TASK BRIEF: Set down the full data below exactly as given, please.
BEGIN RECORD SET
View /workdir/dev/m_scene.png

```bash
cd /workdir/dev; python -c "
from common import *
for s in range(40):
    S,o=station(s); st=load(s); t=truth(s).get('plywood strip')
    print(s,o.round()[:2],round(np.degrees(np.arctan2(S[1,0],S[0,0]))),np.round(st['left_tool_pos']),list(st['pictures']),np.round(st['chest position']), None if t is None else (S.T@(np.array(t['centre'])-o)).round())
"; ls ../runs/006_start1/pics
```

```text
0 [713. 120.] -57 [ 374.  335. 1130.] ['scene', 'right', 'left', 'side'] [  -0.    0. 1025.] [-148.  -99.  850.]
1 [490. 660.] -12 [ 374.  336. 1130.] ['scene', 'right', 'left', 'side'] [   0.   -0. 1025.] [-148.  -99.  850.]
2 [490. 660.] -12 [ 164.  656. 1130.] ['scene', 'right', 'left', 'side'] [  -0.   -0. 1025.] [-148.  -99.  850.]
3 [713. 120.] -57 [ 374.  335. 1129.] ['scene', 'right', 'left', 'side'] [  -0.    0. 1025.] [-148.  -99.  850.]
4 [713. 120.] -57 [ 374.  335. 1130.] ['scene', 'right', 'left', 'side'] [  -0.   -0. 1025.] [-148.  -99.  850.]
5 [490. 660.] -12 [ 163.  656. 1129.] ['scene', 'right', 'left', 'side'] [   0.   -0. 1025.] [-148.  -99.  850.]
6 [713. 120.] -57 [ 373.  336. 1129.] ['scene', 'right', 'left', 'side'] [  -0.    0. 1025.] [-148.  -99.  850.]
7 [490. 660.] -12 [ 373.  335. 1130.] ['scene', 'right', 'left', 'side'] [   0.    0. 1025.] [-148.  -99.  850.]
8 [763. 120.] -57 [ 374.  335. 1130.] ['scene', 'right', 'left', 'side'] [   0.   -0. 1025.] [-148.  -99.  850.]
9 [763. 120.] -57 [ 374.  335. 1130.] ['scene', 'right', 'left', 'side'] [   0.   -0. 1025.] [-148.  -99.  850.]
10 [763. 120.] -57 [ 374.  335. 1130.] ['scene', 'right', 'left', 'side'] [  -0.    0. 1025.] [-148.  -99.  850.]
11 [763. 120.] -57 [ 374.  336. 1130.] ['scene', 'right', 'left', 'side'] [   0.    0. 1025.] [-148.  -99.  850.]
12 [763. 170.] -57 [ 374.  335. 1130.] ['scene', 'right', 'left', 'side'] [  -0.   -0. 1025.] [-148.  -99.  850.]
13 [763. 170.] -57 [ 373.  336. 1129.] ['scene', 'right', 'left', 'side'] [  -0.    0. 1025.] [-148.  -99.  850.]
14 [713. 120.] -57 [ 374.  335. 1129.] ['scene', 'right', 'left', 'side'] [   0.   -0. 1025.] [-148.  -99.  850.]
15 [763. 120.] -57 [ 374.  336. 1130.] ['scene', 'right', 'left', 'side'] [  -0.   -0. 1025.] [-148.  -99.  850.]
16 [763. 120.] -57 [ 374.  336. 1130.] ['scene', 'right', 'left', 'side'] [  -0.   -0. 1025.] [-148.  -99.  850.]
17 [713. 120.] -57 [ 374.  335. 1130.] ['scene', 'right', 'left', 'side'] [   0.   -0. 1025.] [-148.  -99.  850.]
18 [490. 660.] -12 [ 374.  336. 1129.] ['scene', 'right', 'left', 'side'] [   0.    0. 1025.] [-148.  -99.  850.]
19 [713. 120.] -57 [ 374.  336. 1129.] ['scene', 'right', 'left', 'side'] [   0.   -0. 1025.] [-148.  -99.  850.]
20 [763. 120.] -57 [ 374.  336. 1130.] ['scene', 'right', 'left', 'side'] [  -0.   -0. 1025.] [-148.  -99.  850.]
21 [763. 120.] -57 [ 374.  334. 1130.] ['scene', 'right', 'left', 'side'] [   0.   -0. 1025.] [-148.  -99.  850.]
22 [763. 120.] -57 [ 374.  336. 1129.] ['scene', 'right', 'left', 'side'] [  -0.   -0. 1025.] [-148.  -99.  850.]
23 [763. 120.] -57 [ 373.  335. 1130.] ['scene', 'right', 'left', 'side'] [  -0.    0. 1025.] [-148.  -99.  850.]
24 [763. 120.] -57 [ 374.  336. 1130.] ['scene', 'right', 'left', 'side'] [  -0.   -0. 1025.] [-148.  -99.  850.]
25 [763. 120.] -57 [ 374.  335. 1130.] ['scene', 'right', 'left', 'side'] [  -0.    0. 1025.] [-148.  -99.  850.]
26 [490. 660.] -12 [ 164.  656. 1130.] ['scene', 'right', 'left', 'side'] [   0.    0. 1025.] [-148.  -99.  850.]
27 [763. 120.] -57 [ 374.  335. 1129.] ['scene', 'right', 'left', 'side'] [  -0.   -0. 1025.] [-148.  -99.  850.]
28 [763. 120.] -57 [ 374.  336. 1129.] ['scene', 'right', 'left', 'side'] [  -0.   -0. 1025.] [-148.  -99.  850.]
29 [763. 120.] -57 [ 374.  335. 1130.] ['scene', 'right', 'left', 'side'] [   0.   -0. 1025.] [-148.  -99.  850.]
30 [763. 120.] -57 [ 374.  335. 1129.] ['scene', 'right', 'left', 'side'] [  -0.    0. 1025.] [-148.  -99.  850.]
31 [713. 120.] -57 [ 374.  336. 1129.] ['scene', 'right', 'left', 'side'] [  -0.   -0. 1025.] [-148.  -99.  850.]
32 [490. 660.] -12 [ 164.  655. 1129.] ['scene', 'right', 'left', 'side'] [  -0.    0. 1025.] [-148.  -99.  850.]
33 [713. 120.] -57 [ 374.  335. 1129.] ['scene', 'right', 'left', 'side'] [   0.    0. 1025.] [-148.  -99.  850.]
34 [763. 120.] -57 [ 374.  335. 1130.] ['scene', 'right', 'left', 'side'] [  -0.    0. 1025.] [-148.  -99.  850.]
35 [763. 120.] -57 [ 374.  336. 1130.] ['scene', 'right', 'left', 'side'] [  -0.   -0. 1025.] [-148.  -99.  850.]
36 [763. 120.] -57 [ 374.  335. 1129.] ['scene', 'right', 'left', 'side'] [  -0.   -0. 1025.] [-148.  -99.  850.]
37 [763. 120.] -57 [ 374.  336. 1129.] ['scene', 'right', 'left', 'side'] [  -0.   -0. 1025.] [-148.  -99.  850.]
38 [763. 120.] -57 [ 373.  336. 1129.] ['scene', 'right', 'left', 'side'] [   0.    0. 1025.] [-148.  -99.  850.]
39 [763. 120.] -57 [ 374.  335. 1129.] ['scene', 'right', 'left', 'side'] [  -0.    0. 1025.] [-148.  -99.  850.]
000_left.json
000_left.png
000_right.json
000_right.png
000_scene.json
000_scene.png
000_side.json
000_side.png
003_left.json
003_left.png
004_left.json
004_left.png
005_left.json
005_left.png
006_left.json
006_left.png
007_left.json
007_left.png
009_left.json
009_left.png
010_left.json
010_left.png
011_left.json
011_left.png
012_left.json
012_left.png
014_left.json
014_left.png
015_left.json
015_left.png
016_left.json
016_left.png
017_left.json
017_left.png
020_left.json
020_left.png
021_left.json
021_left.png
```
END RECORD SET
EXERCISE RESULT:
View /workdir/dev/m_scene.png

```bash
cd /workdir/dev; python -c "
from common import *
for s in range(40):
    S,o=station(s); st=load(s); t=truth(s).get('plywood strip')
    print(s,o.round()[:2],round(np.degrees(np.arctan2(S[1,0],S[0,0]))),np.round(st['left_tool_pos']),list(st['pictures']),np.round(st['chest position']), None if t is None else (S.T@(np.array(t['centre'])-o)).round())
"; ls ../runs/006_start1/pics
```

```text
0 [713. 120.] -57 [ 374.  335. 1130.] ['scene', 'right', 'left', 'side'] [  -0.    0. 1025.] [-148.  -99.  850.]
1 [490. 660.] -12 [ 374.  336. 1130.] ['scene', 'right', 'left', 'side'] [   0.   -0. 1025.] [-148.  -99.  850.]
2 [490. 660.] -12 [ 164.  656. 1130.] ['scene', 'right', 'left', 'side'] [  -0.   -0. 1025.] [-148.  -99.  850.]
3 [713. 120.] -57 [ 374.  335. 1129.] ['scene', 'right', 'left', 'side'] [  -0.    0. 1025.] [-148.  -99.  850.]
4 [713. 120.] -57 [ 374.  335. 1130.] ['scene', 'right', 'left', 'side'] [  -0.   -0. 1025.] [-148.  -99.  850.]
5 [490. 660.] -12 [ 163.  656. 1129.] ['scene', 'right', 'left', 'side'] [   0.   -0. 1025.] [-148.  -99.  850.]
6 [713. 120.] -57 [ 373.  336. 1129.] ['scene', 'right', 'left', 'side'] [  -0.    0. 1025.] [-148.  -99.  850.]
7 [490. 660.] -12 [ 373.  335. 1130.] ['scene', 'right', 'left', 'side'] [   0.    0. 1025.] [-148.  -99.  850.]
8 [763. 120.] -57 [ 374.  335. 1130.] ['scene', 'right', 'left', 'side'] [   0.   -0. 1025.] [-148.  -99.  850.]
9 [763. 120.] -57 [ 374.  335. 1130.] ['scene', 'right', 'left', 'side'] [   0.   -0. 1025.] [-148.  -99.  850.]
10 [763. 120.] -57 [ 374.  335. 1130.] ['scene', 'right', 'left', 'side'] [  -0.    0. 1025.] [-148.  -99.  850.]
11 [763. 120.] -57 [ 374.  336. 1130.] ['scene', 'right', 'left', 'side'] [   0.    0. 1025.] [-148.  -99.  850.]
12 [763. 170.] -57 [ 374.  335. 1130.] ['scene', 'right', 'left', 'side'] [  -0.   -0. 1025.] [-148.  -99.  850.]
13 [763. 170.] -57 [ 373.  336. 1129.] ['scene', 'right', 'left', 'side'] [  -0.    0. 1025.] [-148.  -99.  850.]
14 [713. 120.] -57 [ 374.  335. 1129.] ['scene', 'right', 'left', 'side'] [   0.   -0. 1025.] [-148.  -99.  850.]
15 [763. 120.] -57 [ 374.  336. 1130.] ['scene', 'right', 'left', 'side'] [  -0.   -0. 1025.] [-148.  -99.  850.]
16 [763. 120.] -57 [ 374.  336. 1130.] ['scene', 'right', 'left', 'side'] [  -0.   -0. 1025.] [-148.  -99.  850.]
17 [713. 120.] -57 [ 374.  335. 1130.] ['scene', 'right', 'left', 'side'] [   0.   -0. 1025.] [-148.  -99.  850.]
18 [490. 660.] -12 [ 374.  336. 1129.] ['scene', 'right', 'left', 'side'] [   0.    0. 1025.] [-148.  -99.  850.]
19 [713. 120.] -57 [ 374.  336. 1129.] ['scene', 'right', 'left', 'side'] [   0.   -0. 1025.] [-148.  -99.  850.]
20 [763. 120.] -57 [ 374.  336. 1130.] ['scene', 'right', 'left', 'side'] [  -0.   -0. 1025.] [-148.  -99.  850.]
21 [763. 120.] -57 [ 374.  334. 1130.] ['scene', 'right', 'left', 'side'] [   0.   -0. 1025.] [-148.  -99.  850.]
22 [763. 120.] -57 [ 374.  336. 1129.] ['scene', 'right', 'left', 'side'] [  -0.   -0. 1025.] [-148.  -99.  850.]
23 [763. 120.] -57 [ 373.  335. 1130.] ['scene', 'right', 'left', 'side'] [  -0.    0. 1025.] [-148.  -99.  850.]
24 [763. 120.] -57 [ 374.  336. 1130.] ['scene', 'right', 'left', 'side'] [  -0.   -0. 1025.] [-148.  -99.  850.]
25 [763. 120.] -57 [ 374.  335. 1130.] ['scene', 'right', 'left', 'side'] [  -0.    0. 1025.] [-148.  -99.  850.]
26 [490. 660.] -12 [ 164.  656. 1130.] ['scene', 'right', 'left', 'side'] [   0.    0. 1025.] [-148.  -99.  850.]
27 [763. 120.] -57 [ 374.  335. 1129.] ['scene', 'right', 'left', 'side'] [  -0.   -0. 1025.] [-148.  -99.  850.]
28 [763. 120.] -57 [ 374.  336. 1129.] ['scene', 'right', 'left', 'side'] [  -0.   -0. 1025.] [-148.  -99.  850.]
29 [763. 120.] -57 [ 374.  335. 1130.] ['scene', 'right', 'left', 'side'] [   0.   -0. 1025.] [-148.  -99.  850.]
30 [763. 120.] -57 [ 374.  335. 1129.] ['scene', 'right', 'left', 'side'] [  -0.    0. 1025.] [-148.  -99.  850.]
31 [713. 120.] -57 [ 374.  336. 1129.] ['scene', 'right', 'left', 'side'] [  -0.   -0. 1025.] [-148.  -99.  850.]
32 [490. 660.] -12 [ 164.  655. 1129.] ['scene', 'right', 'left', 'side'] [  -0.    0. 1025.] [-148.  -99.  850.]
33 [713. 120.] -57 [ 374.  335. 1129.] ['scene', 'right', 'left', 'side'] [   0.    0. 1025.] [-148.  -99.  850.]
34 [763. 120.] -57 [ 374.  335. 1130.] ['scene', 'right', 'left', 'side'] [  -0.    0. 1025.] [-148.  -99.  850.]
35 [763. 120.] -57 [ 374.  336. 1130.] ['scene', 'right', 'left', 'side'] [  -0.   -0. 1025.] [-148.  -99.  850.]
36 [763. 120.] -57 [ 374.  335. 1129.] ['scene', 'right', 'left', 'side'] [  -0.   -0. 1025.] [-148.  -99.  850.]
37 [763. 120.] -57 [ 374.  336. 1129.] ['scene', 'right', 'left', 'side'] [  -0.   -0. 1025.] [-148.  -99.  850.]
38 [763. 120.] -57 [ 373.  336. 1129.] ['scene', 'right', 'left', 'side'] [   0.    0. 1025.] [-148.  -99.  850.]
39 [763. 120.] -57 [ 374.  335. 1129.] ['scene', 'right', 'left', 'side'] [  -0.    0. 1025.] [-148.  -99.  850.]
000_left.json
000_left.png
000_right.json
000_right.png
000_scene.json
000_scene.png
000_side.json
000_side.png
003_left.json
003_left.png
004_left.json
004_left.png
005_left.json
005_left.png
006_left.json
006_left.png
007_left.json
007_left.png
009_left.json
009_left.png
010_left.json
010_left.png
011_left.json
011_left.png
012_left.json
012_left.png
014_left.json
014_left.png
015_left.json
015_left.png
016_left.json
016_left.png
017_left.json
017_left.png
020_left.json
020_left.png
021_left.json
021_left.png
```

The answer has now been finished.